Ein gelegentlicher
Blick aus dem Fenster in den letzten Wochen und Monaten zeigt: Erst will der
Winter nicht enden und dann wird es nicht Frühling. Ist das der Klimawandel? Wer
an der Veränderung des Klimas noch Zweifel hatte (obwohl Klimawandel wohl „immer“
stattfindet), darf sich nunmehr mit höchster amtlicher Autorität eines Besseren
belehrt sehen: Der Klimawandel findet statt – und seine Folgen sind menschengemacht.
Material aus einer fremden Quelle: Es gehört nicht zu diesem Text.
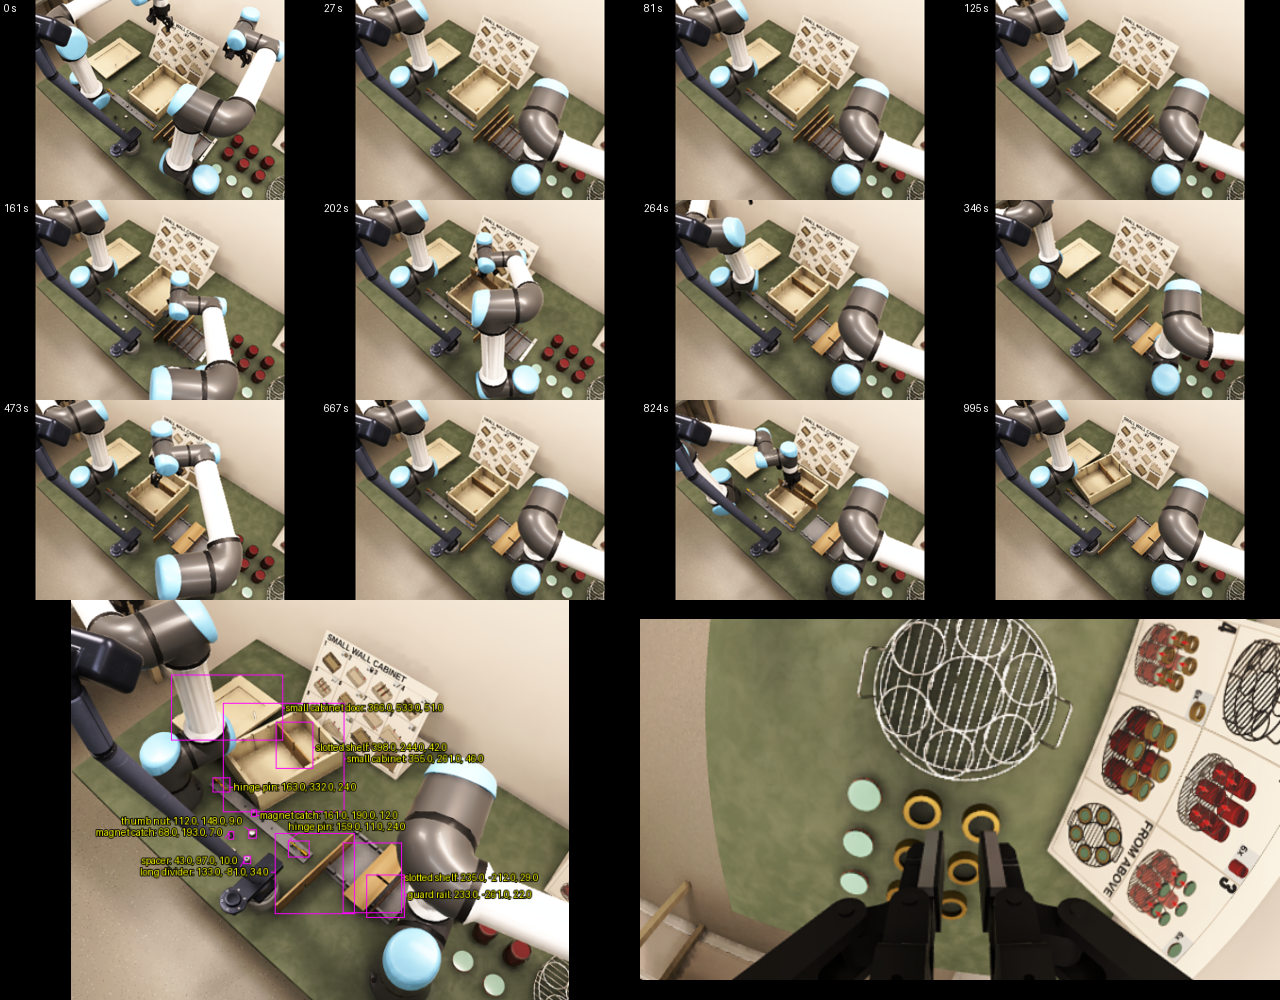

Das jedenfalls sind die Kernaussagen einer aktuellen Broschüre des Umweltbundesamtes,
die unter dem Titel „Und sie erwärmt sich doch“ aus Steuermitteln finanziert
und vertrieben wird. Der Titel soll ersichtlich an das (fälschlich) Galileo
Galilei zugeschriebene Zitat „Und Sie bewegt sich doch“ erinnern, dass dieser
nach seiner Niederlage gegen Staats- bzw. Kirchenmacht gemurmelt haben soll.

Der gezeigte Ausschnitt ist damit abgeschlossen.